В покои вошли две девочки, обе они работали на кухне. Младшей было лет восемь, она пряталась за старшую, которой вряд ли было больше двенадцати. Девочки крепко держались за руки.

Тристан угадал причину их робости — они никогда не разговаривали со столь важными господами.

— Ну, говорите, что там у вас стряслось? — приветливо обратился он к ним. — Не бойтесь, выкладывайте все, как есть. Никто не станет бранить вас, даже если вы и провинились.

Девочки переглянулись, младшая кивнула, старшая сглотнула комок в горле и, сделав реверанс, заговорила:

— Милостивые господа, мы слышали, что Ее Высочество, маленькая герцогиня…

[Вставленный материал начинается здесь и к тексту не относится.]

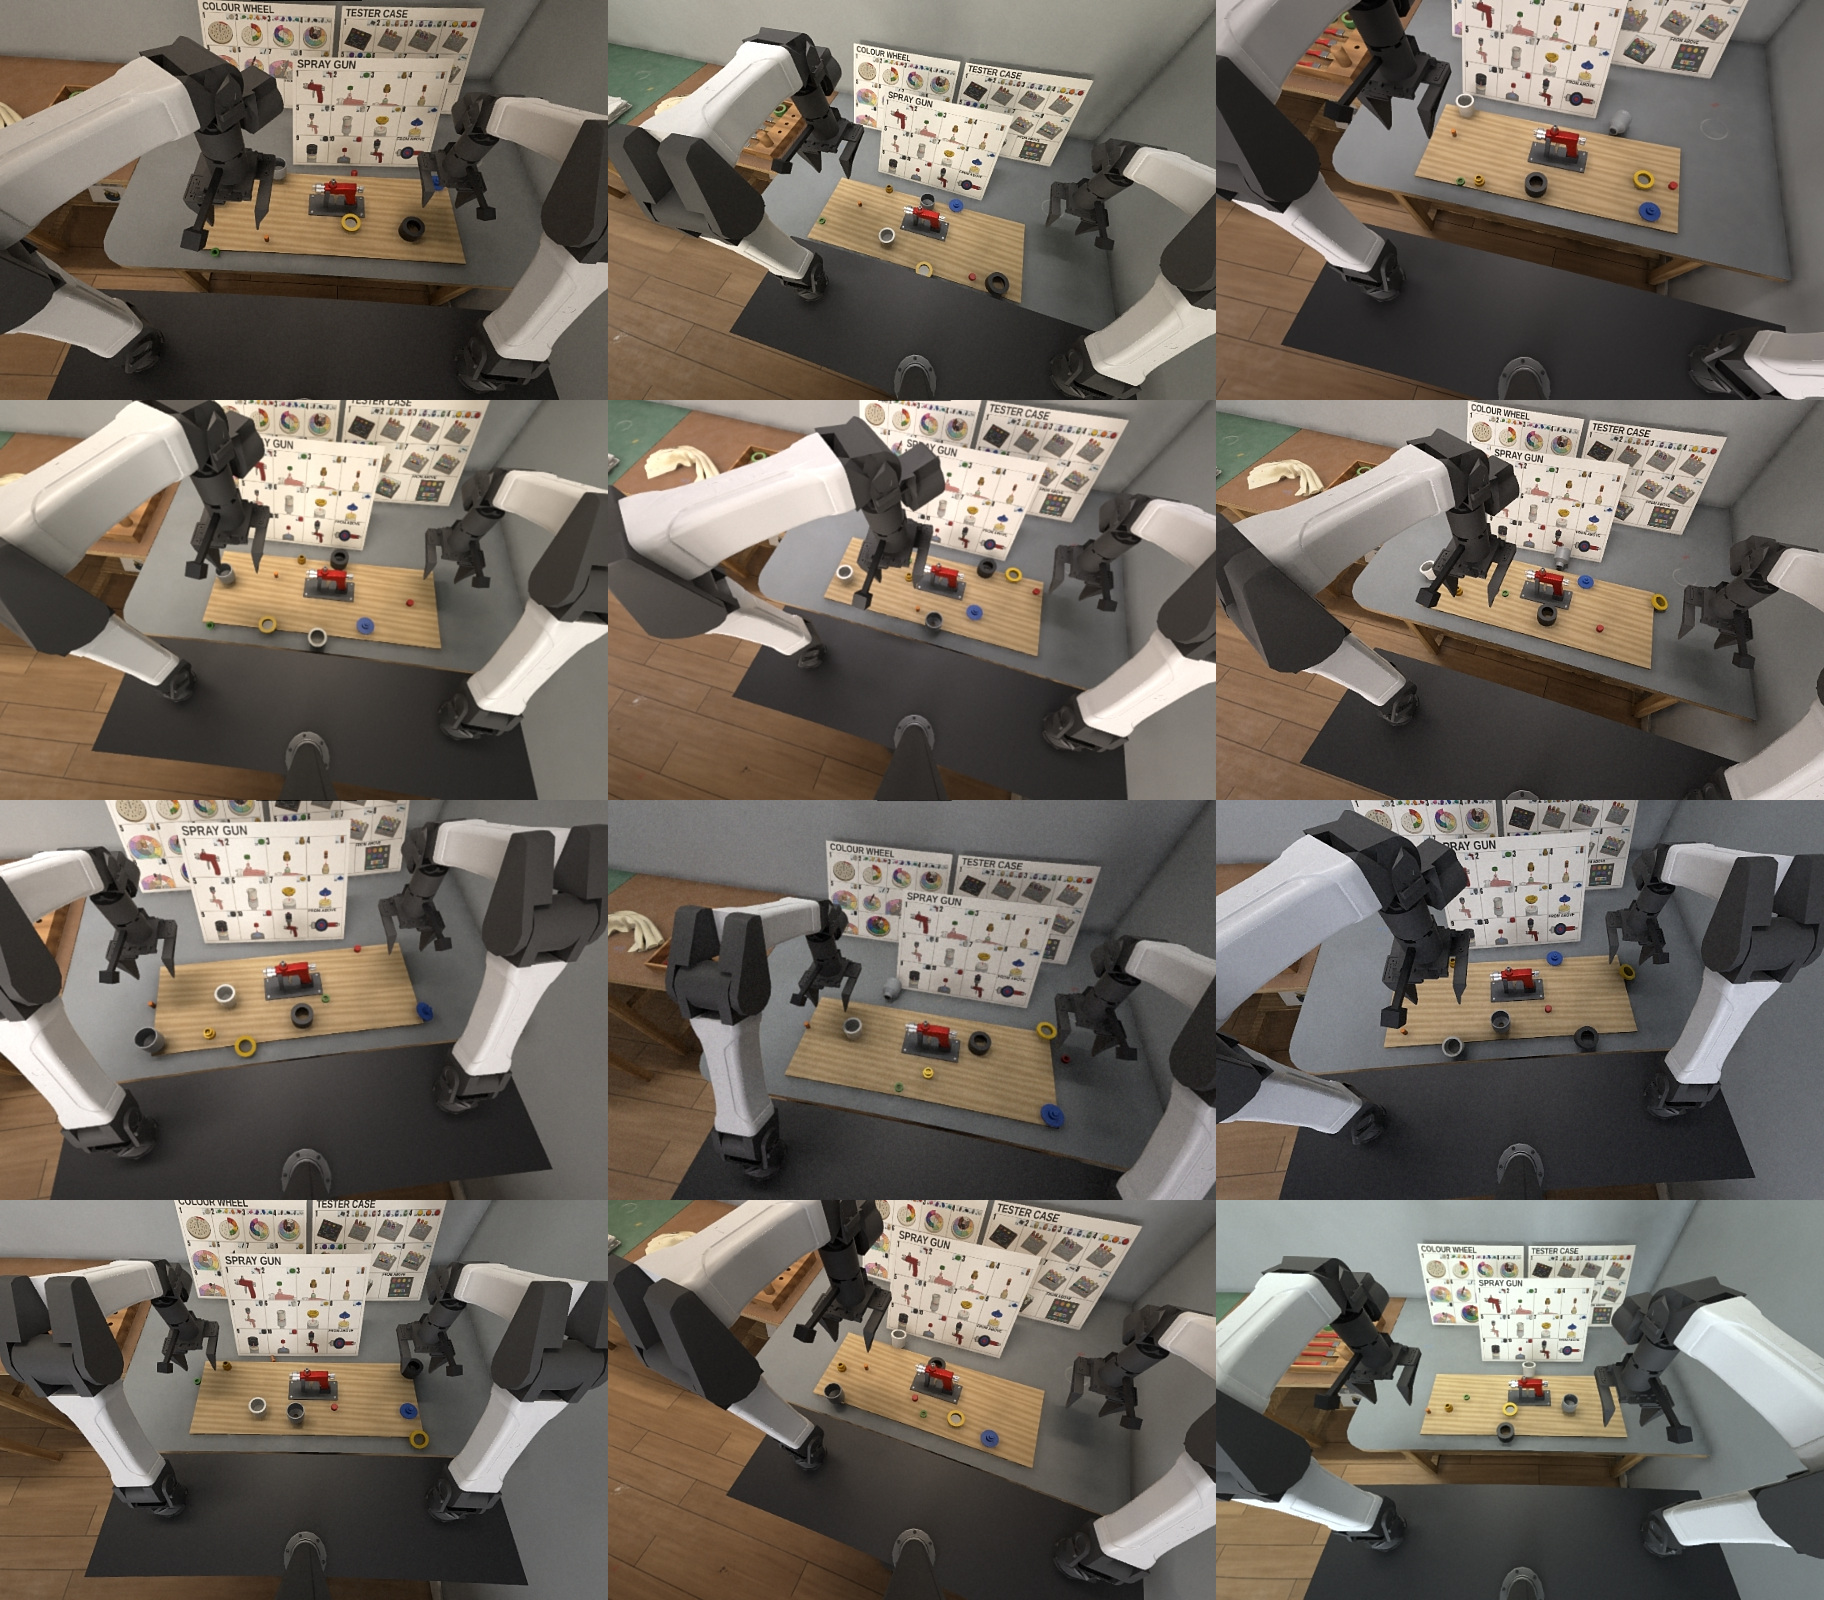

— Мы тебя слушаем, — подбодрил ее доктор, когда она запнулась и умолкла. — Если речь идет о маленькой герцогине Марине, это особенно важно знать.

— Нет, мы ничего не знаем про нее, но мы подумали, может, с ней приключилась та же беда, что и с нами.

Мужчины вздрогнули и попросили девочек подойти поближе. Старшая говорила так тихо, что ее почти не было слышно.

— Ну, расскажи, что случилось, — мягко сказал комендант.

Глаза у девочки наполнились слезами.

— Мы не знали, что господам позволено делать с девочками, а что — нет, поэтому мы не противились, но нам было так страшно.

— И стыдно! — Младшая заплакала. Лицо у старшей стало пунцовым, она не поднимала глаз.

— Он… по-всякому трогал нас.

У мужчин перехватило дыхание. Они с ужасом переглянулись.

— Нам это не нравилось, но мы не смели отказать ему, потому что иначе нас забрал бы палач. Так он сказал нам. Он никогда не делал этого с нами обеими одновременно, но мы признались друг другу, и оказалось, что мы обе…

Тристана душил гнев, он видел, что доктор тоже с трудом владеет собой.

— Расскажите подробно, что он с вами делал, — сказал доктор.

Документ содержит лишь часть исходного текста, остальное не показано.